The 2024 Shelter Heartworm Management Practices Survey was performed to update current knowledge on heartworm management practices in animal shelters, including prevention, diagnosis, and treatment. The survey mirrored the 2019 survey with updates to questions based on new products and practices. The electronic survey was then distributed to veterinarians working with animal shelters in North America. A total of 135 responses were received and distributed across private humane societies, municipal shelters, traditional shelters, breed/species-specific rescues, and foster-based organizations. Most organizations (77%) provided monthly heartworm preventives for dogs, using oral ivermectin products per label (50%), followed by oral milbemycin (33%). Shelters in the Midwest provided the highest percentage of heartworm preventives to both dogs and cats (37% and 40%), followed by the Southeast (31% and 34%).
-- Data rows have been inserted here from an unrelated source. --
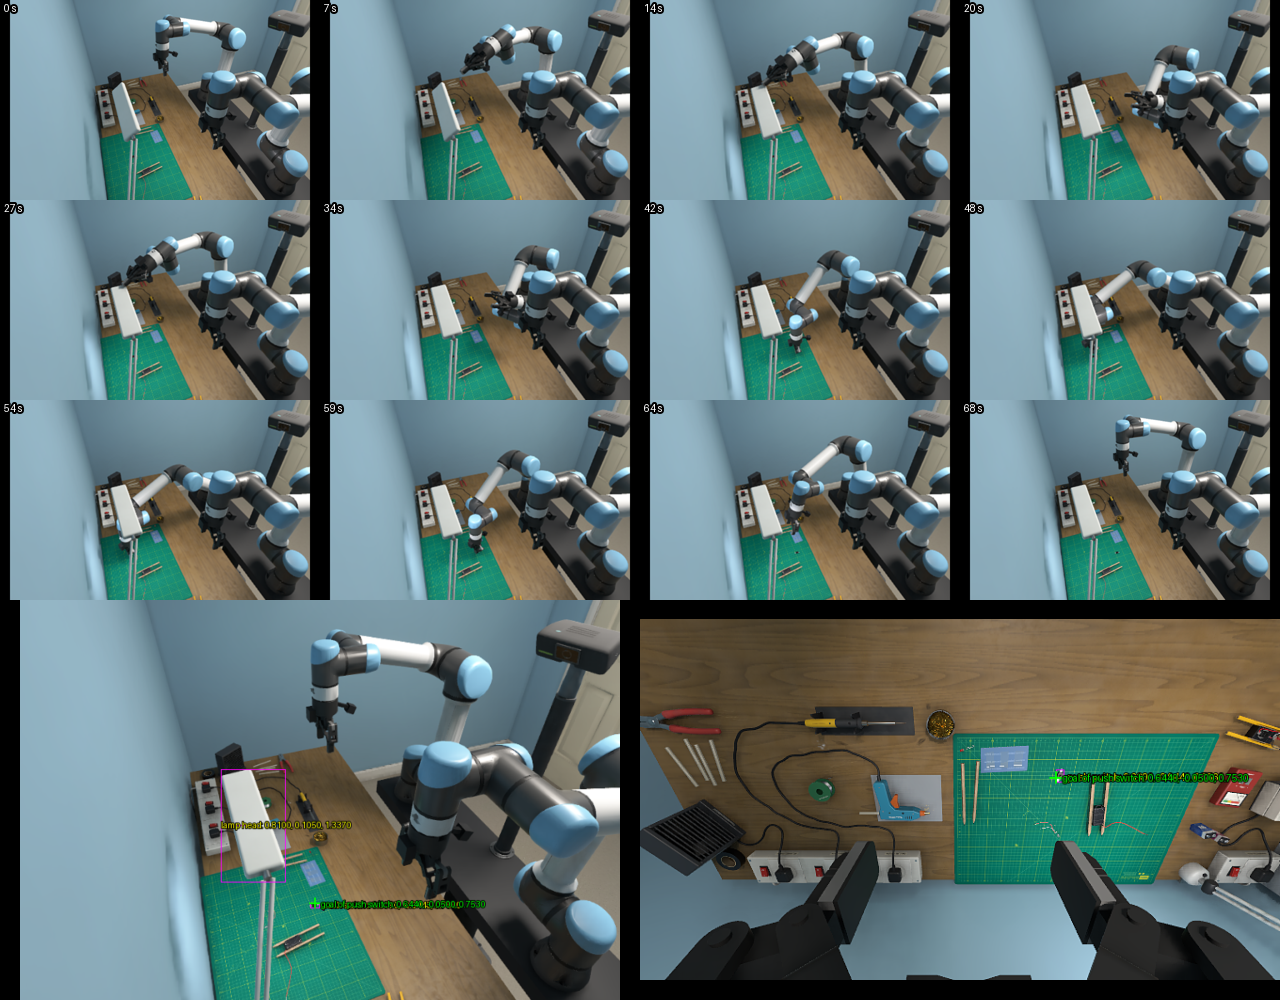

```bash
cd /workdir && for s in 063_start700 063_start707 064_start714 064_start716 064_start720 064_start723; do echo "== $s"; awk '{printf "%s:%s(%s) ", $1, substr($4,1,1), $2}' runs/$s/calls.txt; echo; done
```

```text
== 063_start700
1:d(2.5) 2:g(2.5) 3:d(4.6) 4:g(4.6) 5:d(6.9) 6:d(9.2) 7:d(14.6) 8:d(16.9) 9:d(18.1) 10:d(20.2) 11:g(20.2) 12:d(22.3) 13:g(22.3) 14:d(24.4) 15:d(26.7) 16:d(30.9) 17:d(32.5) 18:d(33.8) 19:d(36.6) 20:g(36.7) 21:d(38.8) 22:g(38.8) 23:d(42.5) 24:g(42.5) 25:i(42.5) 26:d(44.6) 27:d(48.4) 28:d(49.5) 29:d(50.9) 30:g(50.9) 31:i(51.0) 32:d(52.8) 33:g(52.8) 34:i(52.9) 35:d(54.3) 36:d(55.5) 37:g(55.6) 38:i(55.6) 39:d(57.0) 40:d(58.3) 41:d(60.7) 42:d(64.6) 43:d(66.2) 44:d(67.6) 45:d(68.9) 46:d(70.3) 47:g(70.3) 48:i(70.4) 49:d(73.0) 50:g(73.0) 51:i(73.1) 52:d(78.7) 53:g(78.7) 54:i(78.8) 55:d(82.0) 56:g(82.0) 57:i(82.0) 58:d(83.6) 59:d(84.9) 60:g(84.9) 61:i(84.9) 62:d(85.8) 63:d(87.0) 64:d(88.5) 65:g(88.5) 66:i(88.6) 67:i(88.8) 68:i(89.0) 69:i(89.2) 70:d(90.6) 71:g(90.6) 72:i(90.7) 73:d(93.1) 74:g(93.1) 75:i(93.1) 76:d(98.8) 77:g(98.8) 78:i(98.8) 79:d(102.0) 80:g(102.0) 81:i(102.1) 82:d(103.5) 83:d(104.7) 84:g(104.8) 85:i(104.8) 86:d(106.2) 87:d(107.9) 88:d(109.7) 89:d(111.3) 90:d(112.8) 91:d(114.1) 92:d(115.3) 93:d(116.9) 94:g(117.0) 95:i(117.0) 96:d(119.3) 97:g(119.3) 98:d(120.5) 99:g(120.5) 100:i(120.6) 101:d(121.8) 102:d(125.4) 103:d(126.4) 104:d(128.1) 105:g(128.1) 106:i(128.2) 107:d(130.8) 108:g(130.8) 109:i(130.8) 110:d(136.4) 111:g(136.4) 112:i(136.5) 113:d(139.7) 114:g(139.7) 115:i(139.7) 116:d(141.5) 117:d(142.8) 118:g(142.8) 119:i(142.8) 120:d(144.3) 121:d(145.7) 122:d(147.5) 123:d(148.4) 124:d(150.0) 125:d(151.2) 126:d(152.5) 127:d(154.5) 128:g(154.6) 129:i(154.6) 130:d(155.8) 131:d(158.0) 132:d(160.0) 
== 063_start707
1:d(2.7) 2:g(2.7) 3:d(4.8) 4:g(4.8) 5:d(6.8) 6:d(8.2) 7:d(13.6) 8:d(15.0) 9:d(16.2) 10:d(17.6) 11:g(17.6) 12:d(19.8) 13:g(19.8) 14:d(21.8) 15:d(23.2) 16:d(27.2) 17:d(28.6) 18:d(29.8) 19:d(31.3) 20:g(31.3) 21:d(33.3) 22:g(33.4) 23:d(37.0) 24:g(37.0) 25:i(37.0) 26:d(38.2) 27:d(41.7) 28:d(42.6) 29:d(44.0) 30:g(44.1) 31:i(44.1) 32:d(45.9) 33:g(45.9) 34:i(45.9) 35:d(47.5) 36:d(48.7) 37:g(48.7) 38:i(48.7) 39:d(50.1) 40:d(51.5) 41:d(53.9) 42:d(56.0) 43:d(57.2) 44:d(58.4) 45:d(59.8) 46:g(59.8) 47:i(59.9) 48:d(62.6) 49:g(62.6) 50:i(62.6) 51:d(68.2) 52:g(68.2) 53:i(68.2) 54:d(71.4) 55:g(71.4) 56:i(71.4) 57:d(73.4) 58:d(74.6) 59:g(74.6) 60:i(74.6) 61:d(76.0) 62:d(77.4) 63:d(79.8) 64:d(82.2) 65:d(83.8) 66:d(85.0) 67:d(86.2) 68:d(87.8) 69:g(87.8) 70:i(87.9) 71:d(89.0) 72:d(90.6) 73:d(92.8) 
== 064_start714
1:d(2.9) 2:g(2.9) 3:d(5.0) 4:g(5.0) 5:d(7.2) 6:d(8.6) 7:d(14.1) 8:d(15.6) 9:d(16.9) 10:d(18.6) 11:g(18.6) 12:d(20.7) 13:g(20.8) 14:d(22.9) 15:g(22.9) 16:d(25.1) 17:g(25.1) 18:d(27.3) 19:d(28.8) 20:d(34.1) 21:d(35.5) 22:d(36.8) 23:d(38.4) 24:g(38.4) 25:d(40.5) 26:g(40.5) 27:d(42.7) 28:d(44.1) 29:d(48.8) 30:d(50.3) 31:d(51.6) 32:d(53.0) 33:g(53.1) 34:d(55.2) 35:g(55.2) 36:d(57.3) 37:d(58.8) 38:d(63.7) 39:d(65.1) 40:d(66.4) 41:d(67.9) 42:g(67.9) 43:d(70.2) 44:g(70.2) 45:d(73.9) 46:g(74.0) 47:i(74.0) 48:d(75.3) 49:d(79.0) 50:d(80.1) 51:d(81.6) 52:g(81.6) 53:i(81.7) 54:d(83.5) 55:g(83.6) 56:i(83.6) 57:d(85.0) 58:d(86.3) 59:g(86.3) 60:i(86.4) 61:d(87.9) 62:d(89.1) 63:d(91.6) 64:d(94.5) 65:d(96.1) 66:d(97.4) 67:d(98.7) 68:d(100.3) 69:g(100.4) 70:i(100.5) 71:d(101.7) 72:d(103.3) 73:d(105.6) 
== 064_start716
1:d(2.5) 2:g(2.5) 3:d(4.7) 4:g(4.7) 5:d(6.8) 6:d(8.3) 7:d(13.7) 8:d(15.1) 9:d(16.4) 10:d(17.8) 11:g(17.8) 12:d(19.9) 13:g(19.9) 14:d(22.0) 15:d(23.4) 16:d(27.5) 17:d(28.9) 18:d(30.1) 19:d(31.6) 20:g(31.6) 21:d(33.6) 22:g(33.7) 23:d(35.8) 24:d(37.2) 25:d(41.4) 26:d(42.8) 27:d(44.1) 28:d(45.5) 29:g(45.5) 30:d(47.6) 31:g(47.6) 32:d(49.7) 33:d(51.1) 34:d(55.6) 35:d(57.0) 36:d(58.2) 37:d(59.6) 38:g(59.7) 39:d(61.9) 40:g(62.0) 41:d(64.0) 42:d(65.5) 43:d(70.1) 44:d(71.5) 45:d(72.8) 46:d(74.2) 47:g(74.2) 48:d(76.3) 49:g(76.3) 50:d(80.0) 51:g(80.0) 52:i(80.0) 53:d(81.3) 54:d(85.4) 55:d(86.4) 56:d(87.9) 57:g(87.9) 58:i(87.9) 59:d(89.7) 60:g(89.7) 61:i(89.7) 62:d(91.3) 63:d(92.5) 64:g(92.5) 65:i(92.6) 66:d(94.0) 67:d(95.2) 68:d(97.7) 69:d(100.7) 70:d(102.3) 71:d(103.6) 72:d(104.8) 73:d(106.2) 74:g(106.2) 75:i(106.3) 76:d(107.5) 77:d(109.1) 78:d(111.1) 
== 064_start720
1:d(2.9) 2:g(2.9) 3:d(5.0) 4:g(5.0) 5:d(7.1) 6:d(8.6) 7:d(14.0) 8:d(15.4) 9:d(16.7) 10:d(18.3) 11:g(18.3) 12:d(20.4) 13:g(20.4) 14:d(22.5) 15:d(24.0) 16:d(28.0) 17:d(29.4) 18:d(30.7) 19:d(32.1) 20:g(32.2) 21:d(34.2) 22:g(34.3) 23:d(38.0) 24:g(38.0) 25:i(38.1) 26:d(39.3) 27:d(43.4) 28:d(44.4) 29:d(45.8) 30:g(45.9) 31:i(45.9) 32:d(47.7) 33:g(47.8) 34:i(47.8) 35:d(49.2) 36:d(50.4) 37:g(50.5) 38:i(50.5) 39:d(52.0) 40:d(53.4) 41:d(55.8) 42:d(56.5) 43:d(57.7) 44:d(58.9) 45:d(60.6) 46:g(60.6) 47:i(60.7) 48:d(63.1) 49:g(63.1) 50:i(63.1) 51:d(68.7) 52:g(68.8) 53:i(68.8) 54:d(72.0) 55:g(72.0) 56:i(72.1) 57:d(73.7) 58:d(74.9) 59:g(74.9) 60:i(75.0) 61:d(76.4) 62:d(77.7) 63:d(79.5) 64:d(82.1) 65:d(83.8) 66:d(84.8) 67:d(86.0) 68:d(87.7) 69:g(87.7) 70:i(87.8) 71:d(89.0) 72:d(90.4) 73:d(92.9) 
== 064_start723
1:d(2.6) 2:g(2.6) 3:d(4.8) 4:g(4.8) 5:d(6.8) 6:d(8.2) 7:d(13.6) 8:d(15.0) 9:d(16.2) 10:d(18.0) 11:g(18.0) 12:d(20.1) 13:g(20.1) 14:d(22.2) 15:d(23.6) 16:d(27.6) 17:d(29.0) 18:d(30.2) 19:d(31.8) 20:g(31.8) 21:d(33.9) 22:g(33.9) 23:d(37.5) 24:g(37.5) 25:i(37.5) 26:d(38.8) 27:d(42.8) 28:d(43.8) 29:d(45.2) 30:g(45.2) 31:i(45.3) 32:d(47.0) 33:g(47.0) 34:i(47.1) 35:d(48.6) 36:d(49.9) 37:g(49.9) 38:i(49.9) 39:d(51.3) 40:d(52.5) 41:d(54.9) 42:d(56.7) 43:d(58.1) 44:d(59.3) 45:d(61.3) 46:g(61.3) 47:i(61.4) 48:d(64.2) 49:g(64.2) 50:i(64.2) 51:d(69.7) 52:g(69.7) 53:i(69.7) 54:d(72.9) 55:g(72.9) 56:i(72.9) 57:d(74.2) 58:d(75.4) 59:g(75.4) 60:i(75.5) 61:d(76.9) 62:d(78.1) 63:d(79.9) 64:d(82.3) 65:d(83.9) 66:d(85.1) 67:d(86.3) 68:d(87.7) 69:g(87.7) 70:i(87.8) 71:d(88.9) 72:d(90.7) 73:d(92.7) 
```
Heartworm testing was conducted in 76.2% of shelters for all dogs > 6 months of age, primarily using antigen testing (96.4%). Heartworm treatment was provided to all infected dogs in 66.1% of shelters. Those that only treated some dogs (22.9%) made treatment decisions based on adoptability (48.1%) and resources (25.9%). Primary adulticidal treatment was a three-dose melarsomine protocol (70.5%), followed by a two-dose melarsomine protocol (22.9%). A majority included doxycycline or minocycline and other common adjunctive treatments included steroids (75.3%) and macrocyclic lactones (60.2%). Heartworm-positive dogs were typically housed in the shelter (67%) or foster homes (49.5%) and made available for adoption. Exercise restrictions were applied in 80.6% of shelters, starting at diagnosis (55.8%) and continuing for several weeks after the last melarsomine injection (89.6%). During the restriction period, 58.2% of the shelters used psychopharmaceutical medications. Heartworm prevention was provided by 49.1% of shelters who admitted cats and 25.9% of those who admitted ferrets. Compared to 2019, shelter respondents reported increased use of preventives, microfilaria testing, doxycycline and three-dose melarsomine treatment for dogs, and a decrease in use of protocols for prevention of feline heartworm disease. Survey results highlight the challenges shelters have faced and the improvements made over the past 5 years, offering insights for targeted operational and educational improvements.